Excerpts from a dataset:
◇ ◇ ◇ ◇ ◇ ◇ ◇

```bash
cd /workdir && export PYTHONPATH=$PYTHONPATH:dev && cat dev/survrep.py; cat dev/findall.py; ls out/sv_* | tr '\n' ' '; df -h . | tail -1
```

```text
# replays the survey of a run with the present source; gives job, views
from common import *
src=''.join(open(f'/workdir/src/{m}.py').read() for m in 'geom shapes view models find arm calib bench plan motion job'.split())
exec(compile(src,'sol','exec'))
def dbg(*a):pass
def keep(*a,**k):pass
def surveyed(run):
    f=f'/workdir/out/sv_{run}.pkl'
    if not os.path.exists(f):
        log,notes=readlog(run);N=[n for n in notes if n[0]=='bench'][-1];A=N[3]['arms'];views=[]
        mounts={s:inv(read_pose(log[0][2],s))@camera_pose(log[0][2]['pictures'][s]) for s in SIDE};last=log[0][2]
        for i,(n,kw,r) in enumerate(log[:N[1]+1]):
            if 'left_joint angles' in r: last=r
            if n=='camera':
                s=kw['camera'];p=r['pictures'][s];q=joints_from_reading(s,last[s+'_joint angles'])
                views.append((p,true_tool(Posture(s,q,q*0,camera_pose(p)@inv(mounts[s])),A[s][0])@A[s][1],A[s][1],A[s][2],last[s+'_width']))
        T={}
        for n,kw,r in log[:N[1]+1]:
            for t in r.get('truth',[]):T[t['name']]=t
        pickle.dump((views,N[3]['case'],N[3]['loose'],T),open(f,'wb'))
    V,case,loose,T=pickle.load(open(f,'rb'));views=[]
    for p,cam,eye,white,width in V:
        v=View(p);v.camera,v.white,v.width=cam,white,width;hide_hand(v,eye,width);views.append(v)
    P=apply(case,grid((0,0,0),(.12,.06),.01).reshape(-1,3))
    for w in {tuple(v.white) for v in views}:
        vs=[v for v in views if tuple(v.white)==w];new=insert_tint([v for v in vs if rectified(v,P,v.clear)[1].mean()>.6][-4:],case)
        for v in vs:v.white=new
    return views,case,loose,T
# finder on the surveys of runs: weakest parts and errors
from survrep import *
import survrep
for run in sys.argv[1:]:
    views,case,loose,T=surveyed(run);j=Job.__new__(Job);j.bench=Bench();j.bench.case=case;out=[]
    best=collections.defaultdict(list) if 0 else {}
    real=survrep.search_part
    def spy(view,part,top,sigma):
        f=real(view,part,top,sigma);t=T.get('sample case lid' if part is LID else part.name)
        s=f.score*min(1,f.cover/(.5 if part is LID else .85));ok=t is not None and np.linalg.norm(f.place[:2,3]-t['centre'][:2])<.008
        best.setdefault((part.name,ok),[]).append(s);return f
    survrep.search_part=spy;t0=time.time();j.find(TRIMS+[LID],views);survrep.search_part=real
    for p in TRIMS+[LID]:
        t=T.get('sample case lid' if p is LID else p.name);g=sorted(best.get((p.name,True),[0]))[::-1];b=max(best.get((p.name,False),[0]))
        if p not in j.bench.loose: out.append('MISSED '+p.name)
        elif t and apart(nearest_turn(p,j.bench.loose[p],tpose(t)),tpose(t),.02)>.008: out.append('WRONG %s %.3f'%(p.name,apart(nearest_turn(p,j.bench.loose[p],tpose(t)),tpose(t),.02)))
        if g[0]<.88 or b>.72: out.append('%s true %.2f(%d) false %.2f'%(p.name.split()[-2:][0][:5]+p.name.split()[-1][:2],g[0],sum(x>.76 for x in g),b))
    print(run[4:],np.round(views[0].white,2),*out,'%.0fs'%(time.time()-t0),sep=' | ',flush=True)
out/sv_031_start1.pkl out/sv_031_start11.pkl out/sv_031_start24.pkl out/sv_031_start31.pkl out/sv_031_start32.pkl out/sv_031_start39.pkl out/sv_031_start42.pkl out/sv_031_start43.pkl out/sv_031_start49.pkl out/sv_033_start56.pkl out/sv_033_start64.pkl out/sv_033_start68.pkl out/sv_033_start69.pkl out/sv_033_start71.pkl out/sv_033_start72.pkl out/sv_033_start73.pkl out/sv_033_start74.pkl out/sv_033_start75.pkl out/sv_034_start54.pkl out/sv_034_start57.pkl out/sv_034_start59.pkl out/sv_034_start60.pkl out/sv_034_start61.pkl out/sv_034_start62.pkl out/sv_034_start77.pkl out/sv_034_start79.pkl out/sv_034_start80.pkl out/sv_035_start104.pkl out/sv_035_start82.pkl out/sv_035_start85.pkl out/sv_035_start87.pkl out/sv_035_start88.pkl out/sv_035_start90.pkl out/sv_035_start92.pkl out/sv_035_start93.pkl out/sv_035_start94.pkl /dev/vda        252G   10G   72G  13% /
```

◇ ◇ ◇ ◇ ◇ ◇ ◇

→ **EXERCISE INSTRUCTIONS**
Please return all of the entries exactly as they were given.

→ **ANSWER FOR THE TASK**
```bash
cd /workdir && export PYTHONPATH=$PYTHONPATH:dev && cat dev/survrep.py; cat dev/findall.py; ls out/sv_* | tr '\n' ' '; df -h . | tail -1
```

```text
# replays the survey of a run with the present source; gives job, views
from common import *
src=''.join(open(f'/workdir/src/{m}.py').read() for m in 'geom shapes view models find arm calib bench plan motion job'.split())
exec(compile(src,'sol','exec'))
def dbg(*a):pass
def keep(*a,**k):pass
def surveyed(run):
    f=f'/workdir/out/sv_{run}.pkl'
    if not os.path.exists(f):
        log,notes=readlog(run);N=[n for n in notes if n[0]=='bench'][-1];A=N[3]['arms'];views=[]
        mounts={s:inv(read_pose(log[0][2],s))@camera_pose(log[0][2]['pictures'][s]) for s in SIDE};last=log[0][2]
        for i,(n,kw,r) in enumerate(log[:N[1]+1]):
            if 'left_joint angles' in r: last=r
            if n=='camera':
                s=kw['camera'];p=r['pictures'][s];q=joints_from_reading(s,last[s+'_joint angles'])
                views.append((p,true_tool(Posture(s,q,q*0,camera_pose(p)@inv(mounts[s])),A[s][0])@A[s][1],A[s][1],A[s][2],last[s+'_width']))
        T={}
        for n,kw,r in log[:N[1]+1]:
            for t in r.get('truth',[]):T[t['name']]=t
        pickle.dump((views,N[3]['case'],N[3]['loose'],T),open(f,'wb'))
    V,case,loose,T=pickle.load(open(f,'rb'));views=[]
    for p,cam,eye,white,width in V:
        v=View(p);v.camera,v.white,v.width=cam,white,width;hide_hand(v,eye,width);views.append(v)
    P=apply(case,grid((0,0,0),(.12,.06),.01).reshape(-1,3))
    for w in {tuple(v.white) for v in views}:
        vs=[v for v in views if tuple(v.white)==w];new=insert_tint([v for v in vs if rectified(v,P,v.clear)[1].mean()>.6][-4:],case)
        for v in vs:v.white=new
    return views,case,loose,T
# finder on the surveys of runs: weakest parts and errors
from survrep import *
import survrep
for run in sys.argv[1:]:
    views,case,loose,T=surveyed(run);j=Job.__new__(Job);j.bench=Bench();j.bench.case=case;out=[]
    best=collections.defaultdict(list) if 0 else {}
    real=survrep.search_part
    def spy(view,part,top,sigma):
        f=real(view,part,top,sigma);t=T.get('sample case lid' if part is LID else part.name)
        s=f.score*min(1,f.cover/(.5 if part is LID else .85));ok=t is not None and np.linalg.norm(f.place[:2,3]-t['centre'][:2])<.008
        best.setdefault((part.name,ok),[]).append(s);return f
    survrep.search_part=spy;t0=time.time();j.find(TRIMS+[LID],views);survrep.search_part=real
    for p in TRIMS+[LID]:
        t=T.get('sample case lid' if p is LID else p.name);g=sorted(best.get((p.name,True),[0]))[::-1];b=max(best.get((p.name,False),[0]))
        if p not in j.bench.loose: out.append('MISSED '+p.name)
        elif t and apart(nearest_turn(p,j.bench.loose[p],tpose(t)),tpose(t),.02)>.008: out.append('WRONG %s %.3f'%(p.name,apart(nearest_turn(p,j.bench.loose[p],tpose(t)),tpose(t),.02)))
        if g[0]<.88 or b>.72: out.append('%s true %.2f(%d) false %.2f'%(p.name.split()[-2:][0][:5]+p.name.split()[-1][:2],g[0],sum(x>.76 for x in g),b))
    print(run[4:],np.round(views[0].white,2),*out,'%.0fs'%(time.time()-t0),sep=' | ',flush=True)
out/sv_031_start1.pkl out/sv_031_start11.pkl out/sv_031_start24.pkl out/sv_031_start31.pkl out/sv_031_start32.pkl out/sv_031_start39.pkl out/sv_031_start42.pkl out/sv_031_start43.pkl out/sv_031_start49.pkl out/sv_033_start56.pkl out/sv_033_start64.pkl out/sv_033_start68.pkl out/sv_033_start69.pkl out/sv_033_start71.pkl out/sv_033_start72.pkl out/sv_033_start73.pkl out/sv_033_start74.pkl out/sv_033_start75.pkl out/sv_034_start54.pkl out/sv_034_start57.pkl out/sv_034_start59.pkl out/sv_034_start60.pkl out/sv_034_start61.pkl out/sv_034_start62.pkl out/sv_034_start77.pkl out/sv_034_start79.pkl out/sv_034_start80.pkl out/sv_035_start104.pkl out/sv_035_start82.pkl out/sv_035_start85.pkl out/sv_035_start87.pkl out/sv_035_start88.pkl out/sv_035_start90.pkl out/sv_035_start92.pkl out/sv_035_start93.pkl out/sv_035_start94.pkl /dev/vda        252G   10G   72G  13% /
```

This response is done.